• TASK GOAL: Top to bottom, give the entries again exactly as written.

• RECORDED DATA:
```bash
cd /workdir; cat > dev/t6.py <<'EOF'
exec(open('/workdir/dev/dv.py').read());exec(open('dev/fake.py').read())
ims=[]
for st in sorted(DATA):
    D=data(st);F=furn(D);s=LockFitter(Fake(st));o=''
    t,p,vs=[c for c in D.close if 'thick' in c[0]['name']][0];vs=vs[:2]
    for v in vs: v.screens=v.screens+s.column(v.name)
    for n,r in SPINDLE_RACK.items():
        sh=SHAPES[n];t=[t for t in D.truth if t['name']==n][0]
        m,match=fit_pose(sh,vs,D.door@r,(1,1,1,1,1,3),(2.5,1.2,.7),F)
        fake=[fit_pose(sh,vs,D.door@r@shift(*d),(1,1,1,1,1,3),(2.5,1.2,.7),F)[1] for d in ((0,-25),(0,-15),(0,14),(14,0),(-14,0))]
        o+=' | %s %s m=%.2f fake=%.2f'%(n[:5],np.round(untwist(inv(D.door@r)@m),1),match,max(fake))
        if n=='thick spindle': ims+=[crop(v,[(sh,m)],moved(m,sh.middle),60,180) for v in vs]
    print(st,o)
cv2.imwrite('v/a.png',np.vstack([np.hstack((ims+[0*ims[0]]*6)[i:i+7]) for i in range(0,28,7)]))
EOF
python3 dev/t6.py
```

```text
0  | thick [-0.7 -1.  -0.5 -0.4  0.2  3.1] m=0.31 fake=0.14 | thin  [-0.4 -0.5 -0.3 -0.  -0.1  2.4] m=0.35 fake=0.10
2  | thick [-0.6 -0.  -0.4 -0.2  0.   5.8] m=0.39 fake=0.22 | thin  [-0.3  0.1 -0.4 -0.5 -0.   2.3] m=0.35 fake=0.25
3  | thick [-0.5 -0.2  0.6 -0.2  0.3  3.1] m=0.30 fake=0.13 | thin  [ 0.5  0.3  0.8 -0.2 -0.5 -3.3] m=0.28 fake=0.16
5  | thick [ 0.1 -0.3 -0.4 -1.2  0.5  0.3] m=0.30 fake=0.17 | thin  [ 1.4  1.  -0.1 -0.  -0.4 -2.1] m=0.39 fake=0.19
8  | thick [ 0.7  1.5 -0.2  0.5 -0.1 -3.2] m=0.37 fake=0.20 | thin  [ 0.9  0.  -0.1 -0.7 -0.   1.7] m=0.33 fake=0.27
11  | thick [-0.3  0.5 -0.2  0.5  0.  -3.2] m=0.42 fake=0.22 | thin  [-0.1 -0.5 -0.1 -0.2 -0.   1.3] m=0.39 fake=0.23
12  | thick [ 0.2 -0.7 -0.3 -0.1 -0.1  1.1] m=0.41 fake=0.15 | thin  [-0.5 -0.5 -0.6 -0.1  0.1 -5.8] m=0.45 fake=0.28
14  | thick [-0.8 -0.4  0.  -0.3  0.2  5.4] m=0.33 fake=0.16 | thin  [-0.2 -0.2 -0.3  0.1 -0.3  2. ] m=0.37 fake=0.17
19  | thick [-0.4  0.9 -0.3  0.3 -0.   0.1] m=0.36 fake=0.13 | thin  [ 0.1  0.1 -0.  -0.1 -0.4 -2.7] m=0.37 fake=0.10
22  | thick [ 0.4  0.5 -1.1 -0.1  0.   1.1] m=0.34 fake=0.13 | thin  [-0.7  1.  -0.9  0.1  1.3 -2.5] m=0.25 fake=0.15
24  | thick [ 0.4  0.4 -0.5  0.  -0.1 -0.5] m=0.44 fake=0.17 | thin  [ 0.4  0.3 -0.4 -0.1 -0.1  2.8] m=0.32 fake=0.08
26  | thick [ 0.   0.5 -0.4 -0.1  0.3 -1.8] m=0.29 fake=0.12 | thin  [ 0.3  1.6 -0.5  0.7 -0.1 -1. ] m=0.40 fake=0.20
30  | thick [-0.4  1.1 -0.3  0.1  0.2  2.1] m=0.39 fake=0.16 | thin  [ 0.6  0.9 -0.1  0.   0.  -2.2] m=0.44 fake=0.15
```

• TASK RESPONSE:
```bash
cd /workdir; cat > dev/t6.py <<'EOF'
exec(open('/workdir/dev/dv.py').read());exec(open('dev/fake.py').read())
ims=[]
for st in sorted(DATA):
    D=data(st);F=furn(D);s=LockFitter(Fake(st));o=''
    t,p,vs=[c for c in D.close if 'thick' in c[0]['name']][0];vs=vs[:2]
    for v in vs: v.screens=v.screens+s.column(v.name)
    for n,r in SPINDLE_RACK.items():
        sh=SHAPES[n];t=[t for t in D.truth if t['name']==n][0]
        m,match=fit_pose(sh,vs,D.door@r,(1,1,1,1,1,3),(2.5,1.2,.7),F)
        fake=[fit_pose(sh,vs,D.door@r@shift(*d),(1,1,1,1,1,3),(2.5,1.2,.7),F)[1] for d in ((0,-25),(0,-15),(0,14),(14,0),(-14,0))]
        o+=' | %s %s m=%.2f fake=%.2f'%(n[:5],np.round(untwist(inv(D.door@r)@m),1),match,max(fake))
        if n=='thick spindle': ims+=[crop(v,[(sh,m)],moved(m,sh.middle),60,180) for v in vs]
    print(st,o)
cv2.imwrite('v/a.png',np.vstack([np.hstack((ims+[0*ims[0]]*6)[i:i+7]) for i in range(0,28,7)]))
EOF
python3 dev/t6.py
```

```text
0  | thick [-0.7 -1.  -0.5 -0.4  0.2  3.1] m=0.31 fake=0.14 | thin  [-0.4 -0.5 -0.3 -0.  -0.1  2.4] m=0.35 fake=0.10
2  | thick [-0.6 -0.  -0.4 -0.2  0.   5.8] m=0.39 fake=0.22 | thin  [-0.3  0.1 -0.4 -0.5 -0.   2.3] m=0.35 fake=0.25
3  | thick [-0.5 -0.2  0.6 -0.2  0.3  3.1] m=0.30 fake=0.13 | thin  [ 0.5  0.3  0.8 -0.2 -0.5 -3.3] m=0.28 fake=0.16
5  | thick [ 0.1 -0.3 -0.4 -1.2  0.5  0.3] m=0.30 fake=0.17 | thin  [ 1.4  1.  -0.1 -0.  -0.4 -2.1] m=0.39 fake=0.19
8  | thick [ 0.7  1.5 -0.2  0.5 -0.1 -3.2] m=0.37 fake=0.20 | thin  [ 0.9  0.  -0.1 -0.7 -0.   1.7] m=0.33 fake=0.27
11  | thick [-0.3  0.5 -0.2  0.5  0.  -3.2] m=0.42 fake=0.22 | thin  [-0.1 -0.5 -0.1 -0.2 -0.   1.3] m=0.39 fake=0.23
12  | thick [ 0.2 -0.7 -0.3 -0.1 -0.1  1.1] m=0.41 fake=0.15 | thin  [-0.5 -0.5 -0.6 -0.1  0.1 -5.8] m=0.45 fake=0.28
14  | thick [-0.8 -0.4  0.  -0.3  0.2  5.4] m=0.33 fake=0.16 | thin  [-0.2 -0.2 -0.3  0.1 -0.3  2. ] m=0.37 fake=0.17
19  | thick [-0.4  0.9 -0.3  0.3 -0.   0.1] m=0.36 fake=0.13 | thin  [ 0.1  0.1 -0.  -0.1 -0.4 -2.7] m=0.37 fake=0.10
22  | thick [ 0.4  0.5 -1.1 -0.1  0.   1.1] m=0.34 fake=0.13 | thin  [-0.7  1.  -0.9  0.1  1.3 -2.5] m=0.25 fake=0.15
24  | thick [ 0.4  0.4 -0.5  0.  -0.1 -0.5] m=0.44 fake=0.17 | thin  [ 0.4  0.3 -0.4 -0.1 -0.1  2.8] m=0.32 fake=0.08
26  | thick [ 0.   0.5 -0.4 -0.1  0.3 -1.8] m=0.29 fake=0.12 | thin  [ 0.3  1.6 -0.5  0.7 -0.1 -1. ] m=0.40 fake=0.20
30  | thick [-0.4  1.1 -0.3  0.1  0.2  2.1] m=0.39 fake=0.16 | thin  [ 0.6  0.9 -0.1  0.   0.  -2.2] m=0.44 fake=0.15
```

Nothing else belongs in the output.